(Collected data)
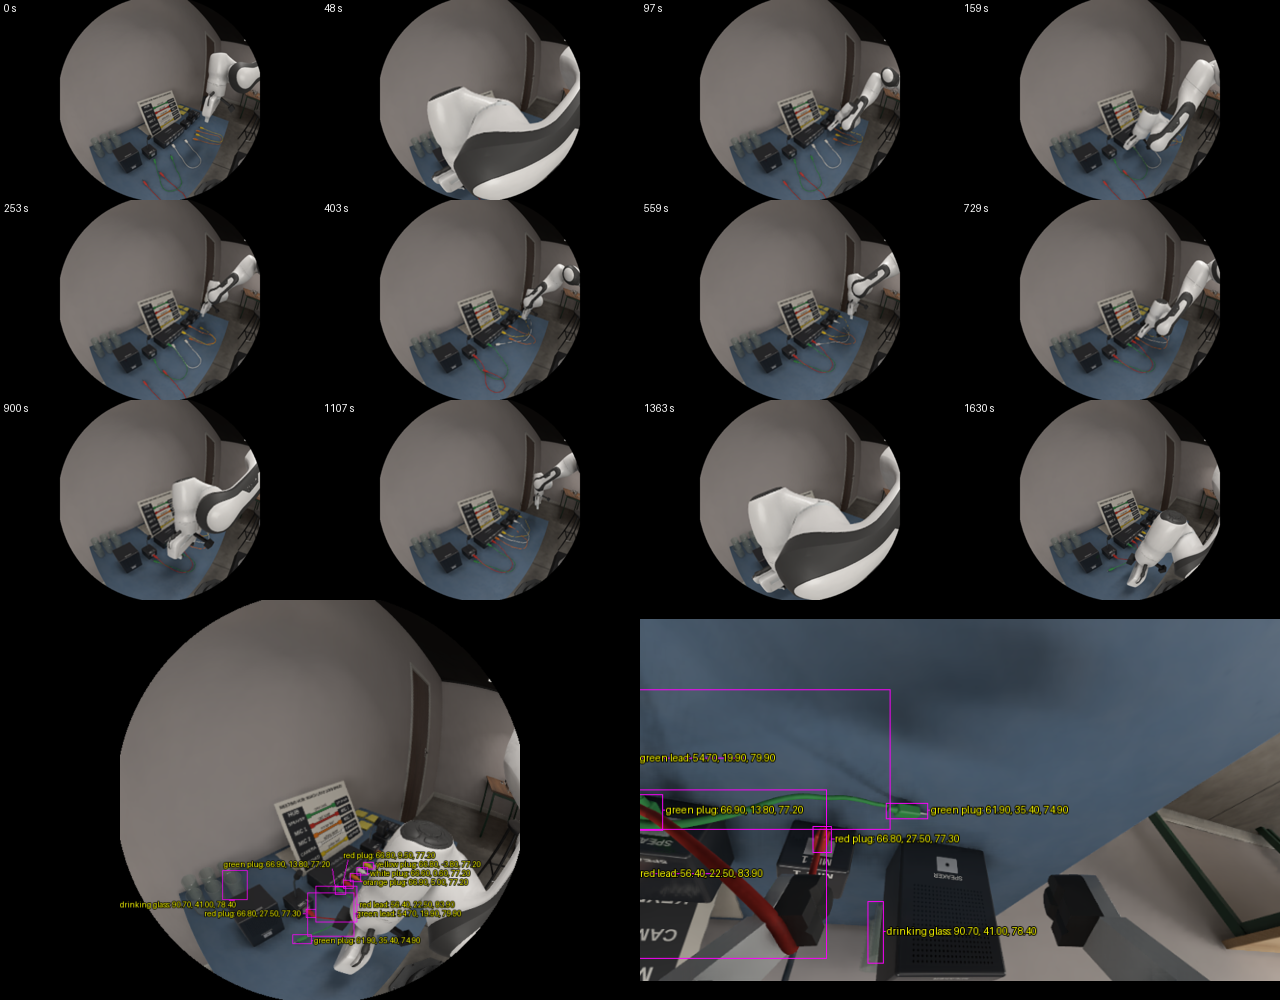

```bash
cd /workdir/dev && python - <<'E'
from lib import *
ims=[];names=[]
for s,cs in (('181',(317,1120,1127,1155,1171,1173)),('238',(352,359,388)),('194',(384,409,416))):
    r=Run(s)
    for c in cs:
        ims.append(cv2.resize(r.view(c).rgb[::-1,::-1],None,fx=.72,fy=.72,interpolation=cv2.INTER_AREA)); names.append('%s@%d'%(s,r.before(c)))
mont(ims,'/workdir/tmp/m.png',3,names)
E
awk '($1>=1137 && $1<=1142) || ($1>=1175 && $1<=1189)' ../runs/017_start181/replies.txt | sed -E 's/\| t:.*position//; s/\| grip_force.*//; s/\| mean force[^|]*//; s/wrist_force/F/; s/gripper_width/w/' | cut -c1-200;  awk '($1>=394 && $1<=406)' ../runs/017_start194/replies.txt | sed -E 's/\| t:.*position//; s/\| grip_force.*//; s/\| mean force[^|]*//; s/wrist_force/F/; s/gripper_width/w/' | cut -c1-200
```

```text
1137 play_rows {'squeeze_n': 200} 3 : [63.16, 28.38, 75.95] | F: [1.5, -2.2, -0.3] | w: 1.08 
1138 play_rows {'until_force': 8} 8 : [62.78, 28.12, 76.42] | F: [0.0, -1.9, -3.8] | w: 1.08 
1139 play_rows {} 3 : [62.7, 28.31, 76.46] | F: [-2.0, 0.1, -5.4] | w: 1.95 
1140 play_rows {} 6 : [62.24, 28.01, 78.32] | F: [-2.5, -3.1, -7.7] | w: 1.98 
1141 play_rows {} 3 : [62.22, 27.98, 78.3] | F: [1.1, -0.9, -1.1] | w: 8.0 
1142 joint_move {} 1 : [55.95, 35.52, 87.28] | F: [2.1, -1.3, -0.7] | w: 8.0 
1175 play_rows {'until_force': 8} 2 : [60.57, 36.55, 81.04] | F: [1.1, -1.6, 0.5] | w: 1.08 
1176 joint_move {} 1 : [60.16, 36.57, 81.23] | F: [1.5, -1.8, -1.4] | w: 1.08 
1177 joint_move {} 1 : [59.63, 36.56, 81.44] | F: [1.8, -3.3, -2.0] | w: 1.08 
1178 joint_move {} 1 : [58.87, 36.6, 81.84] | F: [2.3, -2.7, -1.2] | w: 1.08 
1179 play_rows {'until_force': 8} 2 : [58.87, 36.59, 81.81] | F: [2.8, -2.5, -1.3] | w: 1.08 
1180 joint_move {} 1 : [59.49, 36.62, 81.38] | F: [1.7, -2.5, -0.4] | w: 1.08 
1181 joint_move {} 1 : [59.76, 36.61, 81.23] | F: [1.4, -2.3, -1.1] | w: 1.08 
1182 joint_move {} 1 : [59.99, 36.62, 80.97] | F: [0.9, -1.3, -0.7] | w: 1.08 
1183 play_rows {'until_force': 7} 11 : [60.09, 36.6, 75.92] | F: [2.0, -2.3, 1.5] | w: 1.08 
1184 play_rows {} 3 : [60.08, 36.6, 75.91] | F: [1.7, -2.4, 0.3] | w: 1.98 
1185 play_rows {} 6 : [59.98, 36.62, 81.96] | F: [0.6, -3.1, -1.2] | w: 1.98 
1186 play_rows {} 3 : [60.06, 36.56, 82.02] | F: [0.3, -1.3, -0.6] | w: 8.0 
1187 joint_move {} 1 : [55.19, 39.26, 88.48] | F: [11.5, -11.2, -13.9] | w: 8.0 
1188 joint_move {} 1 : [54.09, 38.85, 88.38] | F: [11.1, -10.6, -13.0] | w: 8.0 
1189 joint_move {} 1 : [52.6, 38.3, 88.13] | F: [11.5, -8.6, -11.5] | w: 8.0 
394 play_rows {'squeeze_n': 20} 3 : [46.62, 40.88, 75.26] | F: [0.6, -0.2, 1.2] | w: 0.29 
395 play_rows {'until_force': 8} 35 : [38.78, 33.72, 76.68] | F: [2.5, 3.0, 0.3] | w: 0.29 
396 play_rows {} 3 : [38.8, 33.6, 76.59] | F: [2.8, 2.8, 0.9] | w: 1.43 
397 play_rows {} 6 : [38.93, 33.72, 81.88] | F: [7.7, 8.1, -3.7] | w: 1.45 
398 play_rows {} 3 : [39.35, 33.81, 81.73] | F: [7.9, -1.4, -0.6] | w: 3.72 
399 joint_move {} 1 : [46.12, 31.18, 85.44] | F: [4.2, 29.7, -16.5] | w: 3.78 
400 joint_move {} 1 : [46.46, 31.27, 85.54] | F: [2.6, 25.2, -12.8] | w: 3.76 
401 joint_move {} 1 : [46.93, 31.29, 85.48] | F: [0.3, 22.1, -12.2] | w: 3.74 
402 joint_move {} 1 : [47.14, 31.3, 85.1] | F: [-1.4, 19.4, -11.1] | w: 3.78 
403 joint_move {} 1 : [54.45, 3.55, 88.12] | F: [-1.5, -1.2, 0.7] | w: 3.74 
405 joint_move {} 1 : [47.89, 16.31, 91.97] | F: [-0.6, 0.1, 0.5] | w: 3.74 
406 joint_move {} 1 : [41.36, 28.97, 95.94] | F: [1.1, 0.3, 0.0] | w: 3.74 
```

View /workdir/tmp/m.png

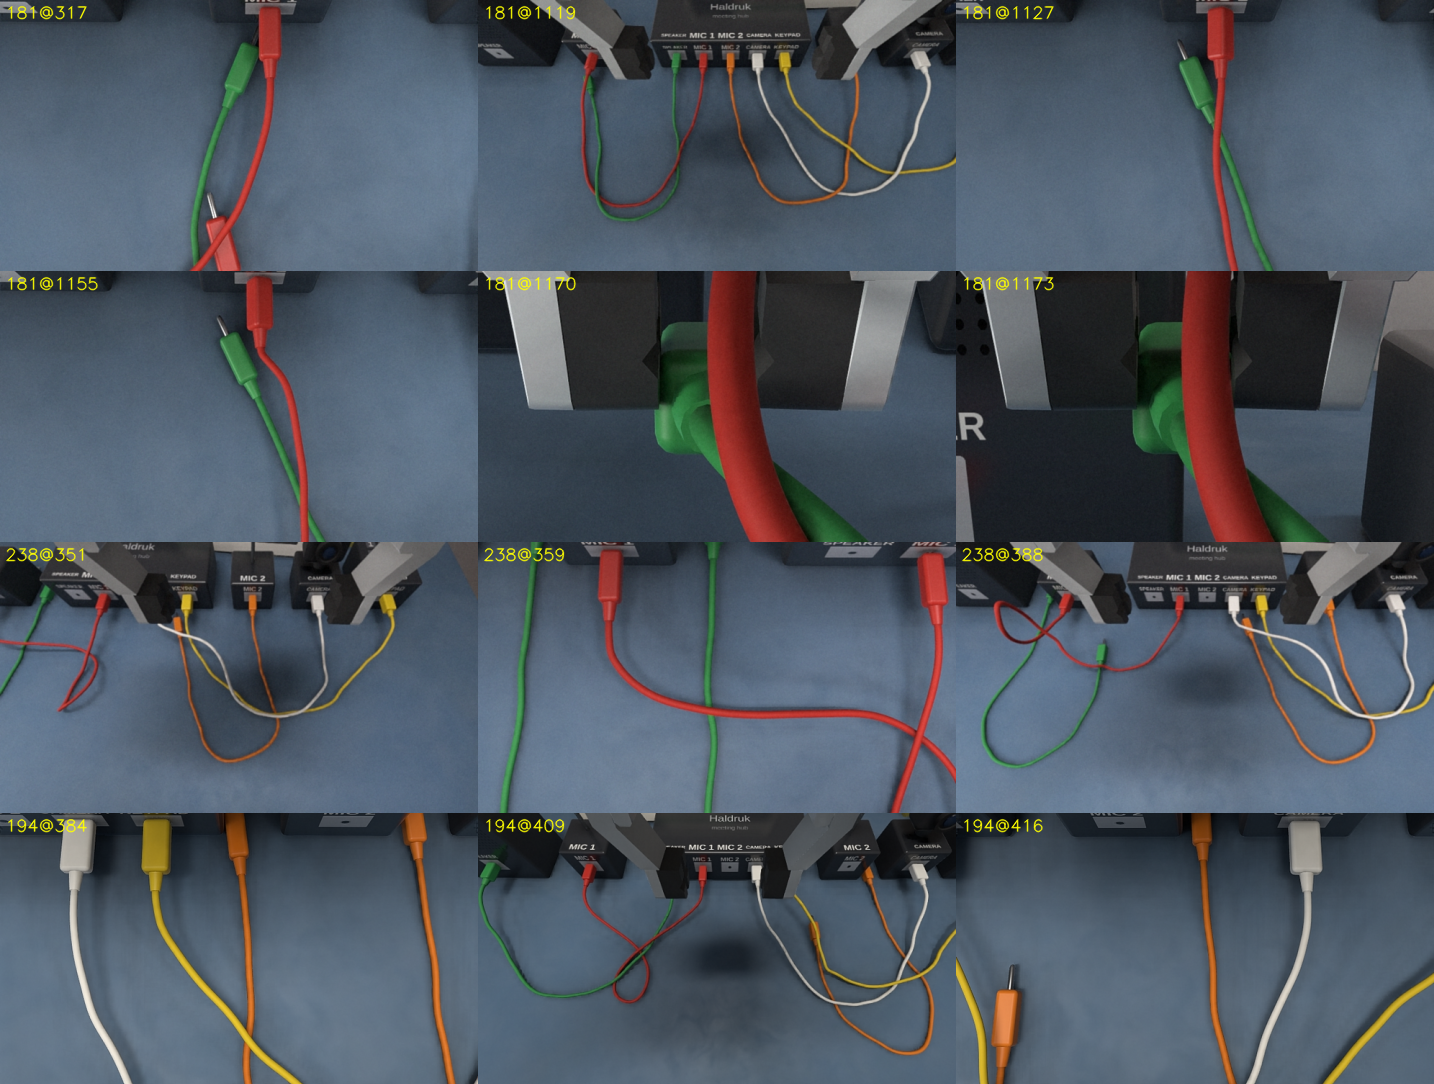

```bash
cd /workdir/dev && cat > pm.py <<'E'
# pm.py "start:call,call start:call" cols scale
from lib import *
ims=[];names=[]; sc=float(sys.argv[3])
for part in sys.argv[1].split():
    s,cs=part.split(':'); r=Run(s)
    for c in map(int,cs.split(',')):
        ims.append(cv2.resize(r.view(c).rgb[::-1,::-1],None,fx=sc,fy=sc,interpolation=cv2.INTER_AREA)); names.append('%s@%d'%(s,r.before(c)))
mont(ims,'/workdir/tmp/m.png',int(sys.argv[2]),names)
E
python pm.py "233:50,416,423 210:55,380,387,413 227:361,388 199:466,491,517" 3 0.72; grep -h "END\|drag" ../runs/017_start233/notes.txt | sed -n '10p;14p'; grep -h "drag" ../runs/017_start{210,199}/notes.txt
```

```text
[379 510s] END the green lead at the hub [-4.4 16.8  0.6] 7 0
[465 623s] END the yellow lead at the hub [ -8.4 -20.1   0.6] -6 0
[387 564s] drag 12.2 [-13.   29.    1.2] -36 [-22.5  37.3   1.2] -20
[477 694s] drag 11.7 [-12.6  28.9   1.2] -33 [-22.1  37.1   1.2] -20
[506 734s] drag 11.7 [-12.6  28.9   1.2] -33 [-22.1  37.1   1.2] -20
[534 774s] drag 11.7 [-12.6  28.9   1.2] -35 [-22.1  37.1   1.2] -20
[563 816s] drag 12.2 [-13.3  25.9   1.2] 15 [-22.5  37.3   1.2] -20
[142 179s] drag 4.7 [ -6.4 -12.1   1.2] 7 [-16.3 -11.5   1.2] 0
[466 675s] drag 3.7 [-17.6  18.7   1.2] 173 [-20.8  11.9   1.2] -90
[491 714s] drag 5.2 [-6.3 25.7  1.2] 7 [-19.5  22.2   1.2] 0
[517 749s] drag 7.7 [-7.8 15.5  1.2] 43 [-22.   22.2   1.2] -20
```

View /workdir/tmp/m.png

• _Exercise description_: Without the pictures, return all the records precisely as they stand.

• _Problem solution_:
```bash
cd /workdir/dev && python - <<'E'
from lib import *
ims=[];names=[]
for s,cs in (('181',(317,1120,1127,1155,1171,1173)),('238',(352,359,388)),('194',(384,409,416))):
    r=Run(s)
    for c in cs:
        ims.append(cv2.resize(r.view(c).rgb[::-1,::-1],None,fx=.72,fy=.72,interpolation=cv2.INTER_AREA)); names.append('%s@%d'%(s,r.before(c)))
mont(ims,'/workdir/tmp/m.png',3,names)
E
awk '($1>=1137 && $1<=1142) || ($1>=1175 && $1<=1189)' ../runs/017_start181/replies.txt | sed -E 's/\| t:.*position//; s/\| grip_force.*//; s/\| mean force[^|]*//; s/wrist_force/F/; s/gripper_width/w/' | cut -c1-200;  awk '($1>=394 && $1<=406)' ../runs/017_start194/replies.txt | sed -E 's/\| t:.*position//; s/\| grip_force.*//; s/\| mean force[^|]*//; s/wrist_force/F/; s/gripper_width/w/' | cut -c1-200
```

```text
1137 play_rows {'squeeze_n': 200} 3 : [63.16, 28.38, 75.95] | F: [1.5, -2.2, -0.3] | w: 1.08 
1138 play_rows {'until_force': 8} 8 : [62.78, 28.12, 76.42] | F: [0.0, -1.9, -3.8] | w: 1.08 
1139 play_rows {} 3 : [62.7, 28.31, 76.46] | F: [-2.0, 0.1, -5.4] | w: 1.95 
1140 play_rows {} 6 : [62.24, 28.01, 78.32] | F: [-2.5, -3.1, -7.7] | w: 1.98 
1141 play_rows {} 3 : [62.22, 27.98, 78.3] | F: [1.1, -0.9, -1.1] | w: 8.0 
1142 joint_move {} 1 : [55.95, 35.52, 87.28] | F: [2.1, -1.3, -0.7] | w: 8.0 
1175 play_rows {'until_force': 8} 2 : [60.57, 36.55, 81.04] | F: [1.1, -1.6, 0.5] | w: 1.08 
1176 joint_move {} 1 : [60.16, 36.57, 81.23] | F: [1.5, -1.8, -1.4] | w: 1.08 
1177 joint_move {} 1 : [59.63, 36.56, 81.44] | F: [1.8, -3.3, -2.0] | w: 1.08 
1178 joint_move {} 1 : [58.87, 36.6, 81.84] | F: [2.3, -2.7, -1.2] | w: 1.08 
1179 play_rows {'until_force': 8} 2 : [58.87, 36.59, 81.81] | F: [2.8, -2.5, -1.3] | w: 1.08 
1180 joint_move {} 1 : [59.49, 36.62, 81.38] | F: [1.7, -2.5, -0.4] | w: 1.08 
1181 joint_move {} 1 : [59.76, 36.61, 81.23] | F: [1.4, -2.3, -1.1] | w: 1.08 
1182 joint_move {} 1 : [59.99, 36.62, 80.97] | F: [0.9, -1.3, -0.7] | w: 1.08 
1183 play_rows {'until_force': 7} 11 : [60.09, 36.6, 75.92] | F: [2.0, -2.3, 1.5] | w: 1.08 
1184 play_rows {} 3 : [60.08, 36.6, 75.91] | F: [1.7, -2.4, 0.3] | w: 1.98 
1185 play_rows {} 6 : [59.98, 36.62, 81.96] | F: [0.6, -3.1, -1.2] | w: 1.98 
1186 play_rows {} 3 : [60.06, 36.56, 82.02] | F: [0.3, -1.3, -0.6] | w: 8.0 
1187 joint_move {} 1 : [55.19, 39.26, 88.48] | F: [11.5, -11.2, -13.9] | w: 8.0 
1188 joint_move {} 1 : [54.09, 38.85, 88.38] | F: [11.1, -10.6, -13.0] | w: 8.0 
1189 joint_move {} 1 : [52.6, 38.3, 88.13] | F: [11.5, -8.6, -11.5] | w: 8.0 
394 play_rows {'squeeze_n': 20} 3 : [46.62, 40.88, 75.26] | F: [0.6, -0.2, 1.2] | w: 0.29 
395 play_rows {'until_force': 8} 35 : [38.78, 33.72, 76.68] | F: [2.5, 3.0, 0.3] | w: 0.29 
396 play_rows {} 3 : [38.8, 33.6, 76.59] | F: [2.8, 2.8, 0.9] | w: 1.43 
397 play_rows {} 6 : [38.93, 33.72, 81.88] | F: [7.7, 8.1, -3.7] | w: 1.45 
398 play_rows {} 3 : [39.35, 33.81, 81.73] | F: [7.9, -1.4, -0.6] | w: 3.72 
399 joint_move {} 1 : [46.12, 31.18, 85.44] | F: [4.2, 29.7, -16.5] | w: 3.78 
400 joint_move {} 1 : [46.46, 31.27, 85.54] | F: [2.6, 25.2, -12.8] | w: 3.76 
401 joint_move {} 1 : [46.93, 31.29, 85.48] | F: [0.3, 22.1, -12.2] | w: 3.74 
402 joint_move {} 1 : [47.14, 31.3, 85.1] | F: [-1.4, 19.4, -11.1] | w: 3.78 
403 joint_move {} 1 : [54.45, 3.55, 88.12] | F: [-1.5, -1.2, 0.7] | w: 3.74 
405 joint_move {} 1 : [47.89, 16.31, 91.97] | F: [-0.6, 0.1, 0.5] | w: 3.74 
406 joint_move {} 1 : [41.36, 28.97, 95.94] | F: [1.1, 0.3, 0.0] | w: 3.74 
```

View /workdir/tmp/m.png


```bash
cd /workdir/dev && cat > pm.py <<'E'
# pm.py "start:call,call start:call" cols scale
from lib import *
ims=[];names=[]; sc=float(sys.argv[3])
for part in sys.argv[1].split():
    s,cs=part.split(':'); r=Run(s)
    for c in map(int,cs.split(',')):
        ims.append(cv2.resize(r.view(c).rgb[::-1,::-1],None,fx=sc,fy=sc,interpolation=cv2.INTER_AREA)); names.append('%s@%d'%(s,r.before(c)))
mont(ims,'/workdir/tmp/m.png',int(sys.argv[2]),names)
E
python pm.py "233:50,416,423 210:55,380,387,413 227:361,388 199:466,491,517" 3 0.72; grep -h "END\|drag" ../runs/017_start233/notes.txt | sed -n '10p;14p'; grep -h "drag" ../runs/017_start{210,199}/notes.txt
```

```text
[379 510s] END the green lead at the hub [-4.4 16.8  0.6] 7 0
[465 623s] END the yellow lead at the hub [ -8.4 -20.1   0.6] -6 0
[387 564s] drag 12.2 [-13.   29.    1.2] -36 [-22.5  37.3   1.2] -20
[477 694s] drag 11.7 [-12.6  28.9   1.2] -33 [-22.1  37.1   1.2] -20
[506 734s] drag 11.7 [-12.6  28.9   1.2] -33 [-22.1  37.1   1.2] -20
[534 774s] drag 11.7 [-12.6  28.9   1.2] -35 [-22.1  37.1   1.2] -20
[563 816s] drag 12.2 [-13.3  25.9   1.2] 15 [-22.5  37.3   1.2] -20
[142 179s] drag 4.7 [ -6.4 -12.1   1.2] 7 [-16.3 -11.5   1.2] 0
[466 675s] drag 3.7 [-17.6  18.7   1.2] 173 [-20.8  11.9   1.2] -90
[491 714s] drag 5.2 [-6.3 25.7  1.2] 7 [-19.5  22.2   1.2] 0
[517 749s] drag 7.7 [-7.8 15.5  1.2] 43 [-22.   22.2   1.2] -20
```

View /workdir/tmp/m.png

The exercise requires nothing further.